If a user is hidden:

  • They will not appear in search results.

  • Their profile will not be accessible via directory search.

2. Org chart

When People Discoverability Rules are enabled, the Org chart respects visibility restrictions.

If a user is restricted due to PDR, they appear as a “Hidden user” placeholder in the reporting hierarchy.

  • A generic avatar with a “?” icon is displayed

  • The label shows “Hidden user”

  • A message appears: “You don't have permission to view this user.”

  • Profile details (name, title, department, etc.) are not visible

The reporting structure remains intact, but restricted users cannot be viewed or accessed. PDR3.png

3. Hidden user profile view

If a restricted user’s name appears in certain features (for example, they published a content that you can see and you see the content author name) and you attempt to open their profile, limited information will be displayed.

PDR4.png

In this case:

  • The user’s name is visible

  • The profile picture is visible

  • A message appears:
    “You don't have permission to view all details of this user.”

  • All other profile details (job title, department, contact information, additional fields, etc.) are hidden

This ensures that basic identity context is maintained while restricting access to detailed profile information in accordance with People Discoverability Rules.

4. Sites (members & people widgets)

When People Discoverability Rules are enabled, Site member listings respect discoverability restrictions.

If a user is restricted due to PDR, they appear as a “Hidden user” in member lists.

PDR5.png

In this case:

  • A generic avatar with a “?” icon is displayed

  • The label shows “Hidden user”

  • A message appears: “You don't have permission to view this user.”

  • Profile details (name, title, department, contact icons, etc.) are not visible

This applies across any users list.

The membership count may still reflect the total number of users, but restricted users will not be fully visible.

5. Global search

  • People search results respect PDR.

  • Restricted profiles are excluded entirely from search results.

6. Mentions & tagging

  • Users who are not discoverable will not appear in people search or tagging suggestions.

  • Tagging behavior depends on discoverability permissions.

Example configuration

Scenario:
An organization has three business units:

  • BU A

  • BU B

  • BU C

Each business unit should only discover employees within its own unit.

Configuration:

  • BU A → Can see → BU A

  • BU B → Can see → BU B

  • BU C → Can see → BU C

  • HR → Can see → All Users

This ensures isolation while allowing HR to retain global visibility.

Frequently asked questions (FAQs)

1. Does PDR delete or deactivate users?

No.PDR only restricts visibility.
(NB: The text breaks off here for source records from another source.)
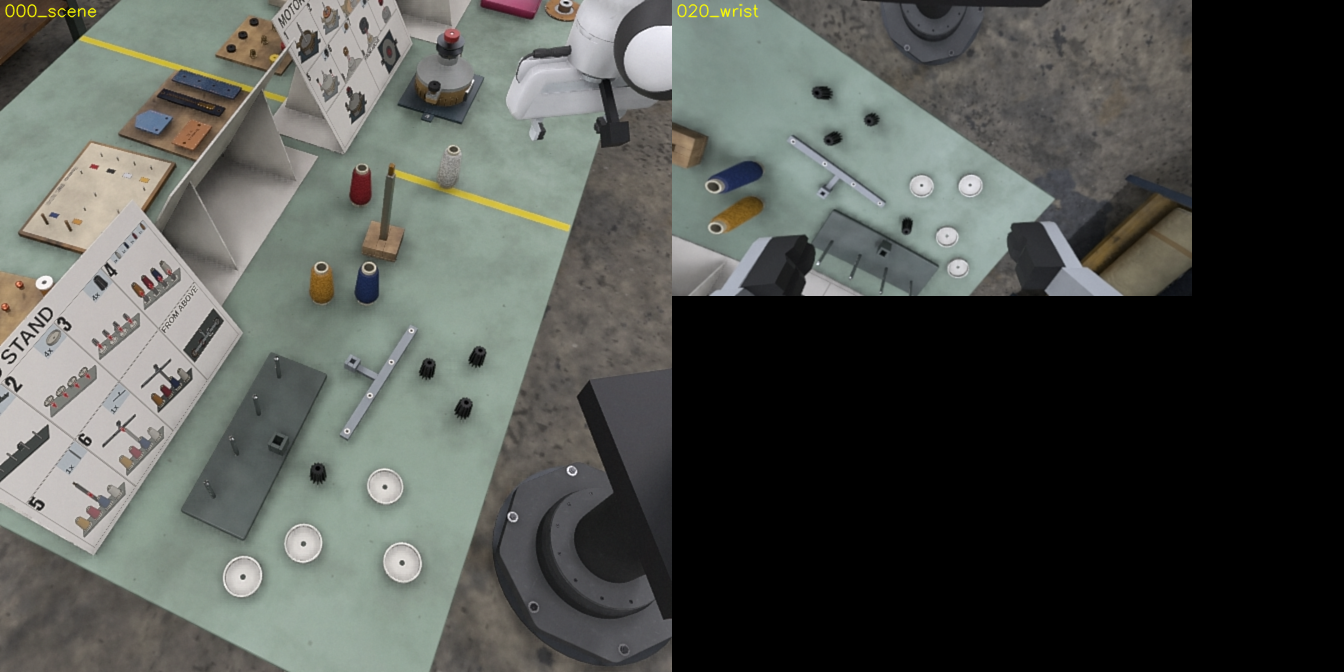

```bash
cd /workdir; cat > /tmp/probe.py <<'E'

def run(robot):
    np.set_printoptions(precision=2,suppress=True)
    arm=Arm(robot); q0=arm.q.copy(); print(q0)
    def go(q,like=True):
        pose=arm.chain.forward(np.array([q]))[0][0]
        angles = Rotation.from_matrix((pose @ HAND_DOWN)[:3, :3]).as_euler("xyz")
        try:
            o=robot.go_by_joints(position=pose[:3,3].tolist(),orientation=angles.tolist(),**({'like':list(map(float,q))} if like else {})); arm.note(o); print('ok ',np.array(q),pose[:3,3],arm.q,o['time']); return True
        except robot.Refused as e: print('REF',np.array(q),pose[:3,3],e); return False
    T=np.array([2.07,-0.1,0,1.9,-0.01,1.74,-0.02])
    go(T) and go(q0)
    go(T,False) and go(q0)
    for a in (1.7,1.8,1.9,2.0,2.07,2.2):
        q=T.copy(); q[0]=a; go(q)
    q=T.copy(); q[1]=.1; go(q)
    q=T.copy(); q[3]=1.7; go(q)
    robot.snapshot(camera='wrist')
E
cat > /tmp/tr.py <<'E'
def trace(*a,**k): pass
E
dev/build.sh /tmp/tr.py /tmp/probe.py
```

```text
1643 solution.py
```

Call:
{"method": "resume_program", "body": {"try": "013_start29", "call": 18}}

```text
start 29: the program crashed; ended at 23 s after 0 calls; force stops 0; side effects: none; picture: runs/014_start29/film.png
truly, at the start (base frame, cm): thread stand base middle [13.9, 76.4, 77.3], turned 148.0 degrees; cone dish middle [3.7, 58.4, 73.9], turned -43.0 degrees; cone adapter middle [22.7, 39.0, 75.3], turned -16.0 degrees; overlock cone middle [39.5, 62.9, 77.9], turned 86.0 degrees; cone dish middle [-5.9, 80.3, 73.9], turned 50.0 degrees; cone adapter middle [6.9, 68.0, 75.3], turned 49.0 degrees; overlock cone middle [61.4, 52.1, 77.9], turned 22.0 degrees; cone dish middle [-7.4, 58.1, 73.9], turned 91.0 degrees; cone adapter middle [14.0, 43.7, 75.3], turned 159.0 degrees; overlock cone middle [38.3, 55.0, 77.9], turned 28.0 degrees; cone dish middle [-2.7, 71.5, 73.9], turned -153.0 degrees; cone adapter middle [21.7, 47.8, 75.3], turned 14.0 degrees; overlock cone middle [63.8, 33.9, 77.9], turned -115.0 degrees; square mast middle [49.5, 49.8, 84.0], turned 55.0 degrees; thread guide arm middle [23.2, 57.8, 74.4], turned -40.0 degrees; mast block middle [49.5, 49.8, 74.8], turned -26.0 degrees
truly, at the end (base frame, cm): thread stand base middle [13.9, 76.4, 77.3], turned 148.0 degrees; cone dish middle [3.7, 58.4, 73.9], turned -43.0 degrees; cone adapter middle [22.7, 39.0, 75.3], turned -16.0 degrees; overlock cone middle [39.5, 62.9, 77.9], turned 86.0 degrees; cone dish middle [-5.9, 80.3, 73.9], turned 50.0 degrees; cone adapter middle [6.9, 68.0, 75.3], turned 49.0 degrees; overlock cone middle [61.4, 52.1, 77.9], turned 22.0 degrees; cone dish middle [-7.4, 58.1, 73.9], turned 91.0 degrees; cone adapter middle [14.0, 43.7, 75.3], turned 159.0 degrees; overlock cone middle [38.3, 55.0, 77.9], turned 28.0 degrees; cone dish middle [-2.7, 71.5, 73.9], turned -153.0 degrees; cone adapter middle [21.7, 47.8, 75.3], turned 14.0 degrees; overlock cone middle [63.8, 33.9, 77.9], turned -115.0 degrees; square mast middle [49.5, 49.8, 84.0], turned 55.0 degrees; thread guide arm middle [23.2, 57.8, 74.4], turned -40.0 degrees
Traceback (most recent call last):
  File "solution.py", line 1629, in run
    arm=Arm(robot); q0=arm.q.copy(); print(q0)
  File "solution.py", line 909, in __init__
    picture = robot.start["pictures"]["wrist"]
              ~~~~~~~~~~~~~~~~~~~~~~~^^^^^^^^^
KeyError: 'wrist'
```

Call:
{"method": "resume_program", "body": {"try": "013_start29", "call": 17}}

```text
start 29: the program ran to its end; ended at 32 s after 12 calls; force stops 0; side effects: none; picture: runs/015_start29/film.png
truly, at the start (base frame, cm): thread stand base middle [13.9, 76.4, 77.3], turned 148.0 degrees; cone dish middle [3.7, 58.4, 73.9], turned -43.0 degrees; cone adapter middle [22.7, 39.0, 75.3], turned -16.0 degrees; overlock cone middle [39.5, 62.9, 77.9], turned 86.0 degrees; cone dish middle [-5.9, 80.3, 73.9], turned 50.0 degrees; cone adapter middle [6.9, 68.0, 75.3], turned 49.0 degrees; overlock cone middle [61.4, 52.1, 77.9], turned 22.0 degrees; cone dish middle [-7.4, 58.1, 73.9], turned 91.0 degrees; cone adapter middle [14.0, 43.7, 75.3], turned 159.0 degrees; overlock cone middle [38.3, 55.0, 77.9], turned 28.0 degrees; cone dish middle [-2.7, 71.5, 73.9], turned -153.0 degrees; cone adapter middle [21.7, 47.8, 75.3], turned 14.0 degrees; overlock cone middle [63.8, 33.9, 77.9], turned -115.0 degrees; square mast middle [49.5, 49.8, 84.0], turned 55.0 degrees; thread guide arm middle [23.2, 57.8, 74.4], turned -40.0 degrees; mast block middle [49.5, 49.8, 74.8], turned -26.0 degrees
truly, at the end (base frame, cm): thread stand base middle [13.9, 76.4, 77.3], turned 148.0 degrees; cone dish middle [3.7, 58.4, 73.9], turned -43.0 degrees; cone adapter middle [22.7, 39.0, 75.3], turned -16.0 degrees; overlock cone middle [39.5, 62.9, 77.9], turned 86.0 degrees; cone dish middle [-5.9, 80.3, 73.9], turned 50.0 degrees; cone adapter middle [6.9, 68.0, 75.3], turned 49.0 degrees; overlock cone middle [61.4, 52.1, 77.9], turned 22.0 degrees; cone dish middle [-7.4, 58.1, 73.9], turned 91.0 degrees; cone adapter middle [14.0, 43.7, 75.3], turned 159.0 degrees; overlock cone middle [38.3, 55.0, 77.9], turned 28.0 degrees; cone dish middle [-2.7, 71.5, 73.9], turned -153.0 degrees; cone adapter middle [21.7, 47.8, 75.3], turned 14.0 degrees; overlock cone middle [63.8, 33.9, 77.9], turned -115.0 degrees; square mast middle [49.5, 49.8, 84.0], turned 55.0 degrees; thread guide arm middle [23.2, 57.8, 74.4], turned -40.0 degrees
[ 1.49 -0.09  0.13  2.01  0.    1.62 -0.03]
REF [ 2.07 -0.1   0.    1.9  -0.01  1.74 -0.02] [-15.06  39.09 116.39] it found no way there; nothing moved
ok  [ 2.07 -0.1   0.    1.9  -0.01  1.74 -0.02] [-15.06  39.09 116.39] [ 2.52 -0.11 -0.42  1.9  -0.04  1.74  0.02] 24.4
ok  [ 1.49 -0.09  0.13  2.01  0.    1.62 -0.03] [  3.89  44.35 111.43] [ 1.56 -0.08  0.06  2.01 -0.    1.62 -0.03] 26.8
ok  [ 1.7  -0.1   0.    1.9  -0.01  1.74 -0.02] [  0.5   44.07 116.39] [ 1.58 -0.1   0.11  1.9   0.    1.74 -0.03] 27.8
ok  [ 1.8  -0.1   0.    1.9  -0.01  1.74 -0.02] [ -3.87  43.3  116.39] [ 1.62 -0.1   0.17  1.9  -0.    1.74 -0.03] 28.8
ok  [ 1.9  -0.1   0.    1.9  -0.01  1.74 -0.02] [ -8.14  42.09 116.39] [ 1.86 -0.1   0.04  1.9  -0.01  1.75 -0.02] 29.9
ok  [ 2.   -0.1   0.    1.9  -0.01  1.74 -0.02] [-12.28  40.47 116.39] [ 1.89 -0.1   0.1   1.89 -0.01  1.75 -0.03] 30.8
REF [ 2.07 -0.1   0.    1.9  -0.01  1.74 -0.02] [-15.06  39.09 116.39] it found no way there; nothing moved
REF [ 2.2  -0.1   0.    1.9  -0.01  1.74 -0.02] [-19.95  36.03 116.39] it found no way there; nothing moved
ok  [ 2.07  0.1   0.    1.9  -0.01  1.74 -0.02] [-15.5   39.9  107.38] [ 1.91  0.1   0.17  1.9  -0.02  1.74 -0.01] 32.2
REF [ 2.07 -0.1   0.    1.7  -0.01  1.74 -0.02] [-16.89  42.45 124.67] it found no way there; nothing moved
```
Users remain active in the system.

2. Does PDR apply on Manage screens?

No. PDR applies only in View Mode/screen.. Administrators/managers working in Manage screens are not restricted by PDR.

3. What happens if a user belongs to multiple audiences?

If a user belongs to multiple audiences, discoverability is determined based on the combined applicable rules. Visibility is governed by the defined audience-to-audience mappings.

4. Can managers see their reports if they are in different segments?

This depends on your rule configuration.
If cross-segment visibility is not defined, managers may not see reports outside their allowed audience. It is recommended to explicitly configure manager visibility if needed.

5. Will changes to user attributes immediately affect discoverability?

Yes. If a user’s attributes change (e.g., Business Unit or Location), and those attributes are used in PDR rules, their discoverability will update accordingly.

6. What happens if no rules are enabled?

If no PDR rules are enabled, all users can discover all other users (default behavior).

7. Can PDR impact collaboration?

Yes. Since discoverability affects search, tagging, directory visibility, and org charts, it may influence cross-team collaboration. Rules should be carefully reviewed before broad rollout.

8. Can I temporarily disable a rule?

Yes. Rules can be toggled on or off from the PDR configuration page.